Science Buddies: "Ask an Expert"

Hi. I'm doing an experiment to find how bad my highschools water is. I looked up the different ions that you usually find in bad pipes and decided to focus on iron 2/3 and zinc. I researched and found indicators for all 3 and then got a sample of the water and tested it for the ions. I then took distilled water and added amounts of the metals to set up an absorbance scale using a colorimeter in class and found the concentration of metals in the water.

I am pretty much finished my original experiment, but I am now trying to find out how to treat the water. I'm more interested in using natural materials like sand or dirt, but could do a Brita filter (charcoal) if I had too. My question is on the math behind the filtering. I can't find anything on what sort of cleaning of the water I should see. Any help would be appreciated.

If you really need pure water, reverse osmosis is the way to go. Use it as a search term. It is more energy-efficient than distillation. You may be able to find low-cost reverse osmosis devices that operate on household water pressure.

You might want to rethink "bad" in terms of iron and zinc. Many people take mineral supplients that include iron and zinc as humans need these in their diet.

The older filtering methods commonly referred to as water softners or iron filters involve a resin bed that is recharged using sodium cloride (or potasium cloride for those trying to reduce their sodium intake) or potassium permanganate (iron filters). In these applications, the resin beads act as a positive ion exchange where sodium or potassium bound to the resin is freed and replaced by iron, zinc, calcium, etc.

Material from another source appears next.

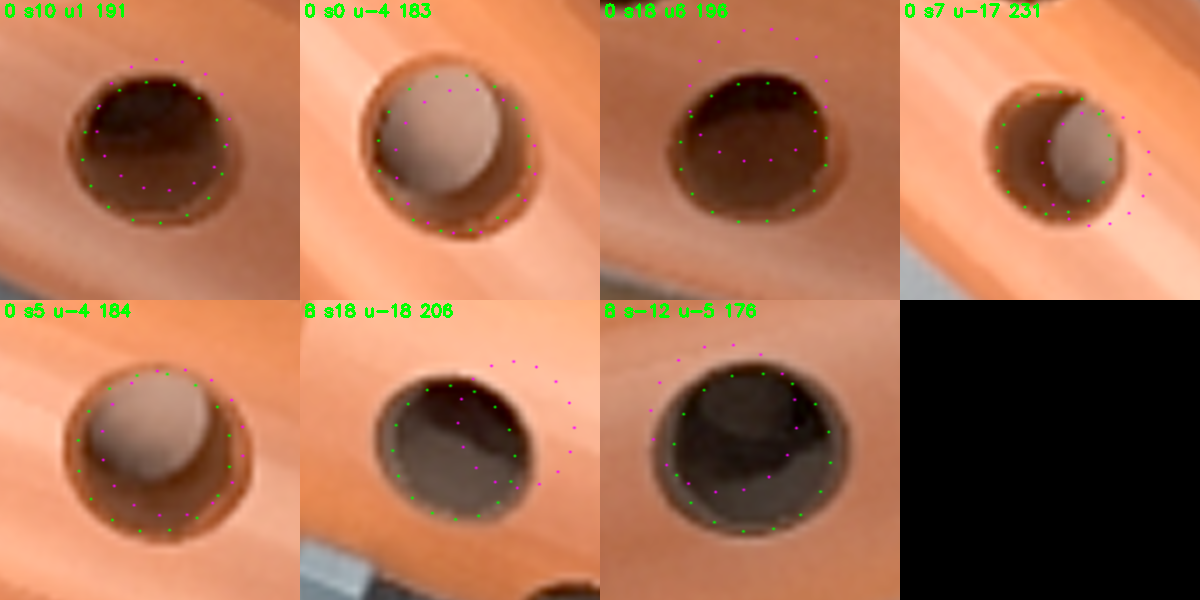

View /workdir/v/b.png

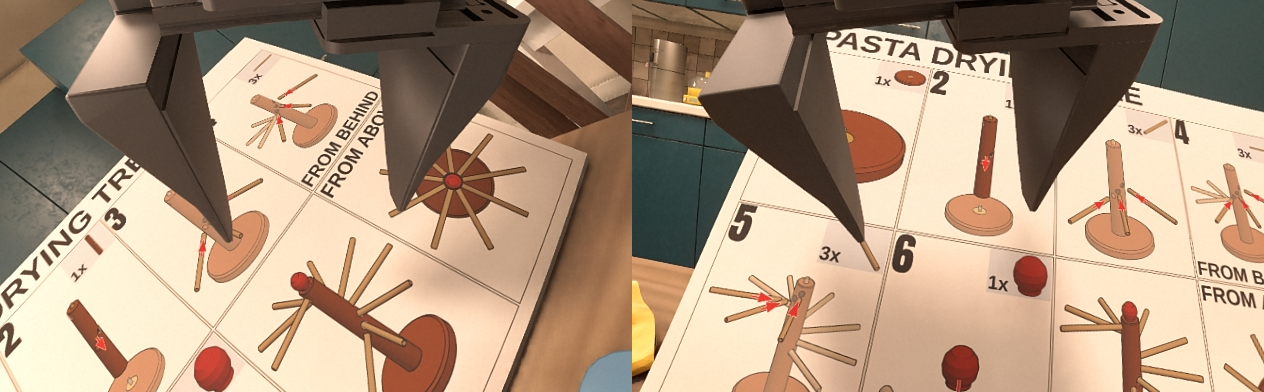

Activated charcoal filters work primarily on negative ions and remove clorine and floride. To prevent bacterial growth, a charcoal filter should only be used on clorinated water supplies and should be the last filter in any sequential filter setup.

Sand, paper, and Diatomaceous Earth filters are commonly used on pool systems because they don't filter out minerals very well. Water in Marcite pools MUST be maintained at controlled total hardness to prevent excess marcite loss so the choice of these kinds of filters is manditory.

A previous responder indicated that reverse osmosis filtration is a better modern method; however, it is only suitable for low flow rates. Again, it will take out chlorine and florides and like charcoal filters must only be used with clorinated water to prevent bacterial growth.

This may not be practical as an engineering solution, but Fe is typically very insoluble in aerobic water with neutral pH. If you have substantial concentrations of iron in solution, you can oxidize the water and/or adjust pH to precipitate out the Fe. I'm happy to discuss more if you're interested.

I have researched water softening and it seems to me that it does not have much to do with my experiment as it focusing on alkinity of water. I have decided to focus on removing zinc (the only ion in large concentrations that i found) through filtration through peatmoss. My design does not have to be realistically applicable and I am just looking for what mathematical formulae will predict the amount of cleaning I can expect through (I believe the correct term is) adsorbance. Thank you all for your help.

I would suggest you try using Google to get information about this specific issue. Search terms that worked well for me were "adsorbent peat moss zinc", which resulted in numerous hits pointing towards scholarly documents.

The most useful looking one to me "Equilibrium Parameters for the Sorption of Copper, Cadmium and Zinc Ions onto Peat", unfortunately, was only available for purchase from Wiley Interscience. However, it might be available through your local library for free, especially if you have access to any nearby university libraries. If it looks useful to you, based on the abstract, I would suggest you get the citation information from that link on the Google results and take it to a reference librarian and ask for help.

Also, the Wikipedia article on Adsorption appears to have considerable discussion on the math of the process. I wouldn't use that as a primary research source, because it's just a (potentially unreliable) encyclopedia, but it may be able to direct your research towards more traditional sources you could cite for your project.

Hope that's helpful.

Just to make a little correction to one of the above answers. Chlorine destroys Reverse Osmosis membranes. Therefore you'll always see a carbon filter that removes chlorine (or chloramine, depending on your local water supply) before it goes through the membrane.

A further filtering step is often the addition of mixed-bed anion/cation resins after the RO step. This is known as a deionization system (or DI for short). This produces water with virtually no ions in it. Not totally safe for drinking for esoteric reasons of increased reactivity, but as low in dissolved solids (pure) as can be easily obtained (outside of distillation, or other methods.)

You can easily find inexpensive dissolved solids meters on the web. These can give you a numeric reading of dissolved solids, but won't tell you what they are. They can read a very high number for hard water, and a low number for soft water, lower still for RO water, and essentially 0 for DI water.

As has been noted above, all these filtration systems are only good for low flow situations, unless you have a storage tank (then without something like a UV light, bacterial contamination becomes an issue.)